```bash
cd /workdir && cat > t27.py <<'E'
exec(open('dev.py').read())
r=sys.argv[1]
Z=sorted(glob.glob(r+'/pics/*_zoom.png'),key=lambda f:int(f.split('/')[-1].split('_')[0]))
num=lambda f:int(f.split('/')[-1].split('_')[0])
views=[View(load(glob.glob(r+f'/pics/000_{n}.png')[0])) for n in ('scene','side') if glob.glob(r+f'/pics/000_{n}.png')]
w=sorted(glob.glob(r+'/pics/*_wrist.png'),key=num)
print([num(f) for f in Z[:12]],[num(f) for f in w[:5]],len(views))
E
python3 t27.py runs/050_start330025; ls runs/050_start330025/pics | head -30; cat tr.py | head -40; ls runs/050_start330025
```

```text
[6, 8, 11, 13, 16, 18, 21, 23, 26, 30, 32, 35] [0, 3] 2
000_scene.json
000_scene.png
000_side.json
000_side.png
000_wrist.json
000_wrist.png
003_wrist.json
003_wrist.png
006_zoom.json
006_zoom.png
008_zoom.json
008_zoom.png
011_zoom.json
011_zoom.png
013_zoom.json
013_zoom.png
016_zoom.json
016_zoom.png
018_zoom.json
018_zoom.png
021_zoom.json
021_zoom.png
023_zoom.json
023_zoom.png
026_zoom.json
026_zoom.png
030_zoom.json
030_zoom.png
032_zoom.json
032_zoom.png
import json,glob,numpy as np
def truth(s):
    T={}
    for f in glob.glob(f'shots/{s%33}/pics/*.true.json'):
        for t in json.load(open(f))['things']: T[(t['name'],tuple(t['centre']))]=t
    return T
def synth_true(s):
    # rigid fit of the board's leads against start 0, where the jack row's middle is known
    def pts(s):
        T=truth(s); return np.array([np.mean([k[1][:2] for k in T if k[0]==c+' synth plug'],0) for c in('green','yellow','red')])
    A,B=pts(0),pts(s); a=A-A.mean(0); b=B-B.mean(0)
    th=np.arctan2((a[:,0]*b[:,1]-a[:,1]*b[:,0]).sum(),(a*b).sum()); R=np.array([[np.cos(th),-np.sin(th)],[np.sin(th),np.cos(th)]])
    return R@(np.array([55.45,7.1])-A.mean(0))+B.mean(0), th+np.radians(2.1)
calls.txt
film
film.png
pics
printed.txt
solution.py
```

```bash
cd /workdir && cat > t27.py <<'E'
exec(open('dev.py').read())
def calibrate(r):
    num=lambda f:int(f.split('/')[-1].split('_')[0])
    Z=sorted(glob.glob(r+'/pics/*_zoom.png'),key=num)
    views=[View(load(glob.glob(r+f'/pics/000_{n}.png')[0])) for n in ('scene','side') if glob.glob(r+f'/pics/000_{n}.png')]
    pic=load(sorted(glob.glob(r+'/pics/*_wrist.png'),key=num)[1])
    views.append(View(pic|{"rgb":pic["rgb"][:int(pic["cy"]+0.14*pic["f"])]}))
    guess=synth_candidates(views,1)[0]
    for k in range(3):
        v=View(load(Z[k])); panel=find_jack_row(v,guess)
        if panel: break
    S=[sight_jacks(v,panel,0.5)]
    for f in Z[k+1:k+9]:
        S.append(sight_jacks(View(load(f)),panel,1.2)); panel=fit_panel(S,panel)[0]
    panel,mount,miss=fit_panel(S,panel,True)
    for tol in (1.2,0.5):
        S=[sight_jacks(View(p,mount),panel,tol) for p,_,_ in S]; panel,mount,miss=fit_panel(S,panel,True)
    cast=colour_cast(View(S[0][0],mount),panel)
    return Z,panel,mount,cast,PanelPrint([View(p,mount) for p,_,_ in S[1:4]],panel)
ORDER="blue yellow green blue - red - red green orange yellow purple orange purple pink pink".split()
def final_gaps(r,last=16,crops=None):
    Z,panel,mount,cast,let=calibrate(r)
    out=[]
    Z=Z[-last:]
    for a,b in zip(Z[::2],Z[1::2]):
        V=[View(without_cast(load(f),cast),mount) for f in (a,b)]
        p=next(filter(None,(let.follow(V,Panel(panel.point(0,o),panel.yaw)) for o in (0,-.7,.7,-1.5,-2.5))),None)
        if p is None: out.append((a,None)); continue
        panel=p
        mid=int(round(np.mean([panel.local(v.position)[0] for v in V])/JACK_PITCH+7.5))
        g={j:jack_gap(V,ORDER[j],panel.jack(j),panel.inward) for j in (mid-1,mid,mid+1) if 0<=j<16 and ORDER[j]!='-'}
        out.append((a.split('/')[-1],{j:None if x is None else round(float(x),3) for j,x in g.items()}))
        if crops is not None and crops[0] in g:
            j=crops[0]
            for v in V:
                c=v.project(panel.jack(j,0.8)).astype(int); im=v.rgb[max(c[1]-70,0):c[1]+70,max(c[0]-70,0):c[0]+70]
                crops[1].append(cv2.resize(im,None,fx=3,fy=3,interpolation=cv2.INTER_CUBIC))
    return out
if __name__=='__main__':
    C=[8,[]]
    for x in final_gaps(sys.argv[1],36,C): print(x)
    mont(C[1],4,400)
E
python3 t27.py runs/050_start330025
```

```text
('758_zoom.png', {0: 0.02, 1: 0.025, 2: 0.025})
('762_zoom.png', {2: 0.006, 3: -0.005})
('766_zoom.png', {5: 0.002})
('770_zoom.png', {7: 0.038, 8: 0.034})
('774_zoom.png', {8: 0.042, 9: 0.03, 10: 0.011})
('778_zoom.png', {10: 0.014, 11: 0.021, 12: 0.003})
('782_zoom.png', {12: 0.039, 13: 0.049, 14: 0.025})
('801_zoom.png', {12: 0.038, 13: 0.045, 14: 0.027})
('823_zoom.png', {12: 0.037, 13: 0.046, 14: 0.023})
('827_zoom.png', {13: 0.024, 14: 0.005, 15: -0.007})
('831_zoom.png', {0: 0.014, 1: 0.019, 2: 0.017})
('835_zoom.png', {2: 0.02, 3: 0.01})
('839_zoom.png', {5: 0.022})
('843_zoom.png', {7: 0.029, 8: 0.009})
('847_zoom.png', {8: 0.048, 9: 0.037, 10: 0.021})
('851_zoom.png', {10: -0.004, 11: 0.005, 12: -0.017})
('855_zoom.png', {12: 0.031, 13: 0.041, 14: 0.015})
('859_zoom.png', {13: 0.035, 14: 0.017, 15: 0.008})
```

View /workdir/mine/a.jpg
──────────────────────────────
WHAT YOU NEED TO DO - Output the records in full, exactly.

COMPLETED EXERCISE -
```bash
cd /workdir && cat > t27.py <<'E'
exec(open('dev.py').read())
r=sys.argv[1]
Z=sorted(glob.glob(r+'/pics/*_zoom.png'),key=lambda f:int(f.split('/')[-1].split('_')[0]))
num=lambda f:int(f.split('/')[-1].split('_')[0])
views=[View(load(glob.glob(r+f'/pics/000_{n}.png')[0])) for n in ('scene','side') if glob.glob(r+f'/pics/000_{n}.png')]
w=sorted(glob.glob(r+'/pics/*_wrist.png'),key=num)
print([num(f) for f in Z[:12]],[num(f) for f in w[:5]],len(views))
E
python3 t27.py runs/050_start330025; ls runs/050_start330025/pics | head -30; cat tr.py | head -40; ls runs/050_start330025
```

```text
[6, 8, 11, 13, 16, 18, 21, 23, 26, 30, 32, 35] [0, 3] 2
000_scene.json
000_scene.png
000_side.json
000_side.png
000_wrist.json
000_wrist.png
003_wrist.json
003_wrist.png
006_zoom.json
006_zoom.png
008_zoom.json
008_zoom.png
011_zoom.json
011_zoom.png
013_zoom.json
013_zoom.png
016_zoom.json
016_zoom.png
018_zoom.json
018_zoom.png
021_zoom.json
021_zoom.png
023_zoom.json
023_zoom.png
026_zoom.json
026_zoom.png
030_zoom.json
030_zoom.png
032_zoom.json
032_zoom.png
import json,glob,numpy as np
def truth(s):
    T={}
    for f in glob.glob(f'shots/{s%33}/pics/*.true.json'):
        for t in json.load(open(f))['things']: T[(t['name'],tuple(t['centre']))]=t
    return T
def synth_true(s):
    # rigid fit of the board's leads against start 0, where the jack row's middle is known
    def pts(s):
        T=truth(s); return np.array([np.mean([k[1][:2] for k in T if k[0]==c+' synth plug'],0) for c in('green','yellow','red')])
    A,B=pts(0),pts(s); a=A-A.mean(0); b=B-B.mean(0)
    th=np.arctan2((a[:,0]*b[:,1]-a[:,1]*b[:,0]).sum(),(a*b).sum()); R=np.array([[np.cos(th),-np.sin(th)],[np.sin(th),np.cos(th)]])
    return R@(np.array([55.45,7.1])-A.mean(0))+B.mean(0), th+np.radians(2.1)
calls.txt
film
film.png
pics
printed.txt
solution.py
```

```bash
cd /workdir && cat > t27.py <<'E'
exec(open('dev.py').read())
def calibrate(r):
    num=lambda f:int(f.split('/')[-1].split('_')[0])
    Z=sorted(glob.glob(r+'/pics/*_zoom.png'),key=num)
    views=[View(load(glob.glob(r+f'/pics/000_{n}.png')[0])) for n in ('scene','side') if glob.glob(r+f'/pics/000_{n}.png')]
    pic=load(sorted(glob.glob(r+'/pics/*_wrist.png'),key=num)[1])
    views.append(View(pic|{"rgb":pic["rgb"][:int(pic["cy"]+0.14*pic["f"])]}))
    guess=synth_candidates(views,1)[0]
    for k in range(3):
        v=View(load(Z[k])); panel=find_jack_row(v,guess)
        if panel: break
    S=[sight_jacks(v,panel,0.5)]
    for f in Z[k+1:k+9]:
        S.append(sight_jacks(View(load(f)),panel,1.2)); panel=fit_panel(S,panel)[0]
    panel,mount,miss=fit_panel(S,panel,True)
    for tol in (1.2,0.5):
        S=[sight_jacks(View(p,mount),panel,tol) for p,_,_ in S]; panel,mount,miss=fit_panel(S,panel,True)
    cast=colour_cast(View(S[0][0],mount),panel)
    return Z,panel,mount,cast,PanelPrint([View(p,mount) for p,_,_ in S[1:4]],panel)
ORDER="blue yellow green blue - red - red green orange yellow purple orange purple pink pink".split()
def final_gaps(r,last=16,crops=None):
    Z,panel,mount,cast,let=calibrate(r)
    out=[]
    Z=Z[-last:]
    for a,b in zip(Z[::2],Z[1::2]):
        V=[View(without_cast(load(f),cast),mount) for f in (a,b)]
        p=next(filter(None,(let.follow(V,Panel(panel.point(0,o),panel.yaw)) for o in (0,-.7,.7,-1.5,-2.5))),None)
        if p is None: out.append((a,None)); continue
        panel=p
        mid=int(round(np.mean([panel.local(v.position)[0] for v in V])/JACK_PITCH+7.5))
        g={j:jack_gap(V,ORDER[j],panel.jack(j),panel.inward) for j in (mid-1,mid,mid+1) if 0<=j<16 and ORDER[j]!='-'}
        out.append((a.split('/')[-1],{j:None if x is None else round(float(x),3) for j,x in g.items()}))
        if crops is not None and crops[0] in g:
            j=crops[0]
            for v in V:
                c=v.project(panel.jack(j,0.8)).astype(int); im=v.rgb[max(c[1]-70,0):c[1]+70,max(c[0]-70,0):c[0]+70]
                crops[1].append(cv2.resize(im,None,fx=3,fy=3,interpolation=cv2.INTER_CUBIC))
    return out
if __name__=='__main__':
    C=[8,[]]
    for x in final_gaps(sys.argv[1],36,C): print(x)
    mont(C[1],4,400)
E
python3 t27.py runs/050_start330025
```

```text
('758_zoom.png', {0: 0.02, 1: 0.025, 2: 0.025})
('762_zoom.png', {2: 0.006, 3: -0.005})
('766_zoom.png', {5: 0.002})
('770_zoom.png', {7: 0.038, 8: 0.034})
('774_zoom.png', {8: 0.042, 9: 0.03, 10: 0.011})
('778_zoom.png', {10: 0.014, 11: 0.021, 12: 0.003})
('782_zoom.png', {12: 0.039, 13: 0.049, 14: 0.025})
('801_zoom.png', {12: 0.038, 13: 0.045, 14: 0.027})
('823_zoom.png', {12: 0.037, 13: 0.046, 14: 0.023})
('827_zoom.png', {13: 0.024, 14: 0.005, 15: -0.007})
('831_zoom.png', {0: 0.014, 1: 0.019, 2: 0.017})
('835_zoom.png', {2: 0.02, 3: 0.01})
('839_zoom.png', {5: 0.022})
('843_zoom.png', {7: 0.029, 8: 0.009})
('847_zoom.png', {8: 0.048, 9: 0.037, 10: 0.021})
('851_zoom.png', {10: -0.004, 11: 0.005, 12: -0.017})
('855_zoom.png', {12: 0.031, 13: 0.041, 14: 0.015})
('859_zoom.png', {13: 0.035, 14: 0.017, 15: 0.008})
```

View /workdir/mine/a.jpg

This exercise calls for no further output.